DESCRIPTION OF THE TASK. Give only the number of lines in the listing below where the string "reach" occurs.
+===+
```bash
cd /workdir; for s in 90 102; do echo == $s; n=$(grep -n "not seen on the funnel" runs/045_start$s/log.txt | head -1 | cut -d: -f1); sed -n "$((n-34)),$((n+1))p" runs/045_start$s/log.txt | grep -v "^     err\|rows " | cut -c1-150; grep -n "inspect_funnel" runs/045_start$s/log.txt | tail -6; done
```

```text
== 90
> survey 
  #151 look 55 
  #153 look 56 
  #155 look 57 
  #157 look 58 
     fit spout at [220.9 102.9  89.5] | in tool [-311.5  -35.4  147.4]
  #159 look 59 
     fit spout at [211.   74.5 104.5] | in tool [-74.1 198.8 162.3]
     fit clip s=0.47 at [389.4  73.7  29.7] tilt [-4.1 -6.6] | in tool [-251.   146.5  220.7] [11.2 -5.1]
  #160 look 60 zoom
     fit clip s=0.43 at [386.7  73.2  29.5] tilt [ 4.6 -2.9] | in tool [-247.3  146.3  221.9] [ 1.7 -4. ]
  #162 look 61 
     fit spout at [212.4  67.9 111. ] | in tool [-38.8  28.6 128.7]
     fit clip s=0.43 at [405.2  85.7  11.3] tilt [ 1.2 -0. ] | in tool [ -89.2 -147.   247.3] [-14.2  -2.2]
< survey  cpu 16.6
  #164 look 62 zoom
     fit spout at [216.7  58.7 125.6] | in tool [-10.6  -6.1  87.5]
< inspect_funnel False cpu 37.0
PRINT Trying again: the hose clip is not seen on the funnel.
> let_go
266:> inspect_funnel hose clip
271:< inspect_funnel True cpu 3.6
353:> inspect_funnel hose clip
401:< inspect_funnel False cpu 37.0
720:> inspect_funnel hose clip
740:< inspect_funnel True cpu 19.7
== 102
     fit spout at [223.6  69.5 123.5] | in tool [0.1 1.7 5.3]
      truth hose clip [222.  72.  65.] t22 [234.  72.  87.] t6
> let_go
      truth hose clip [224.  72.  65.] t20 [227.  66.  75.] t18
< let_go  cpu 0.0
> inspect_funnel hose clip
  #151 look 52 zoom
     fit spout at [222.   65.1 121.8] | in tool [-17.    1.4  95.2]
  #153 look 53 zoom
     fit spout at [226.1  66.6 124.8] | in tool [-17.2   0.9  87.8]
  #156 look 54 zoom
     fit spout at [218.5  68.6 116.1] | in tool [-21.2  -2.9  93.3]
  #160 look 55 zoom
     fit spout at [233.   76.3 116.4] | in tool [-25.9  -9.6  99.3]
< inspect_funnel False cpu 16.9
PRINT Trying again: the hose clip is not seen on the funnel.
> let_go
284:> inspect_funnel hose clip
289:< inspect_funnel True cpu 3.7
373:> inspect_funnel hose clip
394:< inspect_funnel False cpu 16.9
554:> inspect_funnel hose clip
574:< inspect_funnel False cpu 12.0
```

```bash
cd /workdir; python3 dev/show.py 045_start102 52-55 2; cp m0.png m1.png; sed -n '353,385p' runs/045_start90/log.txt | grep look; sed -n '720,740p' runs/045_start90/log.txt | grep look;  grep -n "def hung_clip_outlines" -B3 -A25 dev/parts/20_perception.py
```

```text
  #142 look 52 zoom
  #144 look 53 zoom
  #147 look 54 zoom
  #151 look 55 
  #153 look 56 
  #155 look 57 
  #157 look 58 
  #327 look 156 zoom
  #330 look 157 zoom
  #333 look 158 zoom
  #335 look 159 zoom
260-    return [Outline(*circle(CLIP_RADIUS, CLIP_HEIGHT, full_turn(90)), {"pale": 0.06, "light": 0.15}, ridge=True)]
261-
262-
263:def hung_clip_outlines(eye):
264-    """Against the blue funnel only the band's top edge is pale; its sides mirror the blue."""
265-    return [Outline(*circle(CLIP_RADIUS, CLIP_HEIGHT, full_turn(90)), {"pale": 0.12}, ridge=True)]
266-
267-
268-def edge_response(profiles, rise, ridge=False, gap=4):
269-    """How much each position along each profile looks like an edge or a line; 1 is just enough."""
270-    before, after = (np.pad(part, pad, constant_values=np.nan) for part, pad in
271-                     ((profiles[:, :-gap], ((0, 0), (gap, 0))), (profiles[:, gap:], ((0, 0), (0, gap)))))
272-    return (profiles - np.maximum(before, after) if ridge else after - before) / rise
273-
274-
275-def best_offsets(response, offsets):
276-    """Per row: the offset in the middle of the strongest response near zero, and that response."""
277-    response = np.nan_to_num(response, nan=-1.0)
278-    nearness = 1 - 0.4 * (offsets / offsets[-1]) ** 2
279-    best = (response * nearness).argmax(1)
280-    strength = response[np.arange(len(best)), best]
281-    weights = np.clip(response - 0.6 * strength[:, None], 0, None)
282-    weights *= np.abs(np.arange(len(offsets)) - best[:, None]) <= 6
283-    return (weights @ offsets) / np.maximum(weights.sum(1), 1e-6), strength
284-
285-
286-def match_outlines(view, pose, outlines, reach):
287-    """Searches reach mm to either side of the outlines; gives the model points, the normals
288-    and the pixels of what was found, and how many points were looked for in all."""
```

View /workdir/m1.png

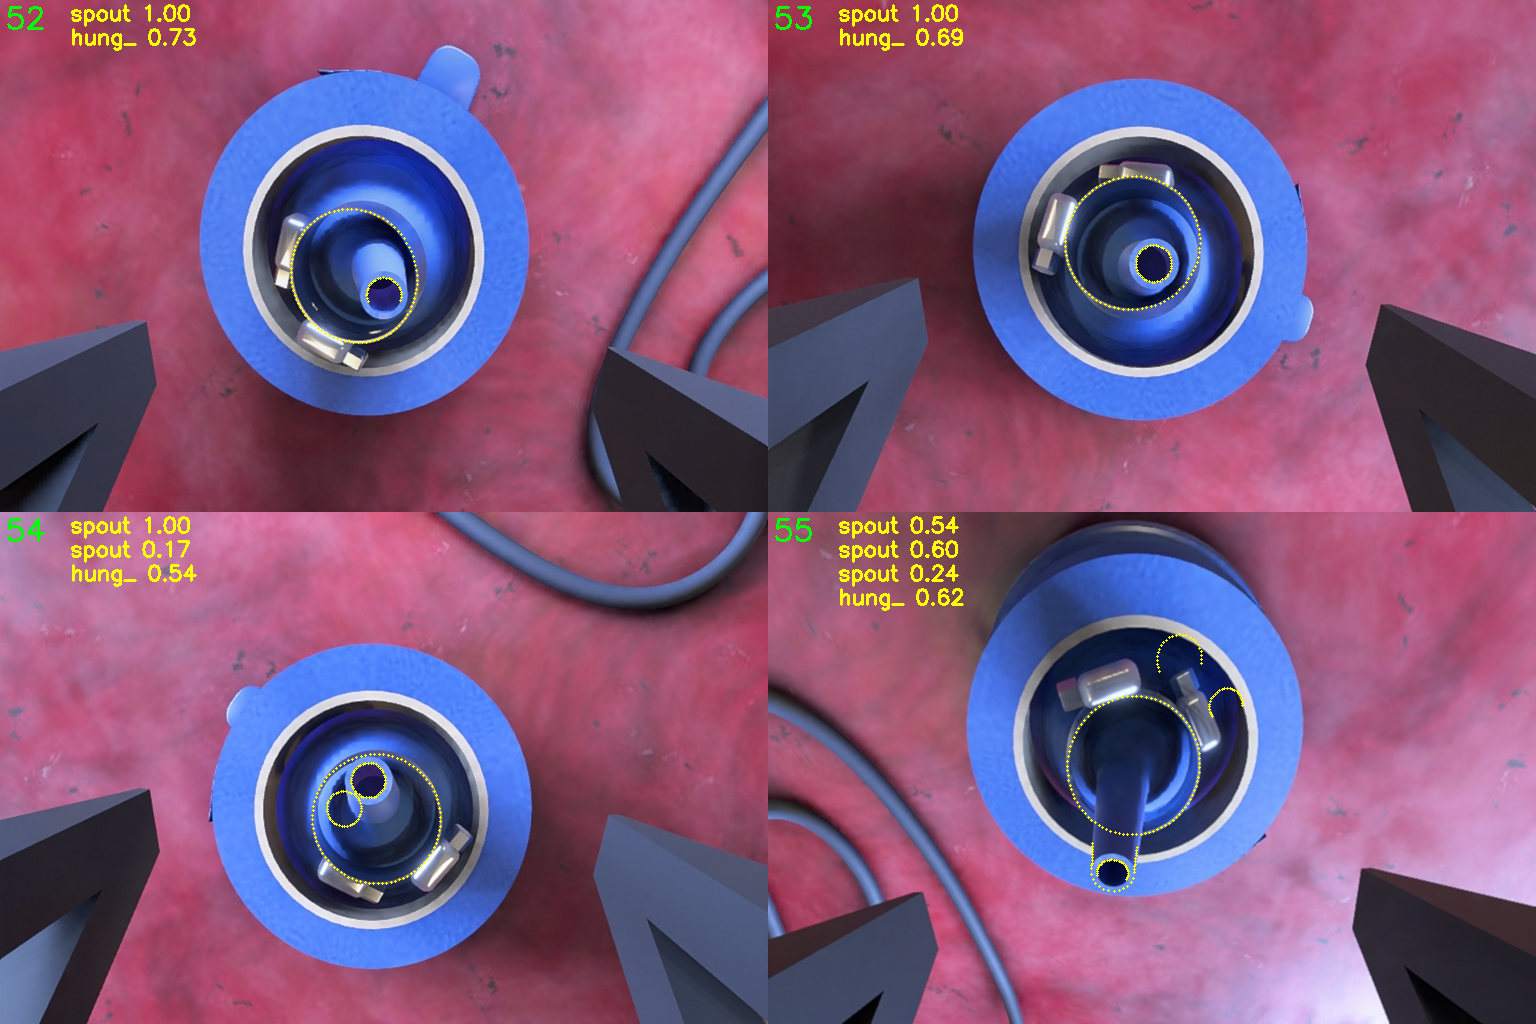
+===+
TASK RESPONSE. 2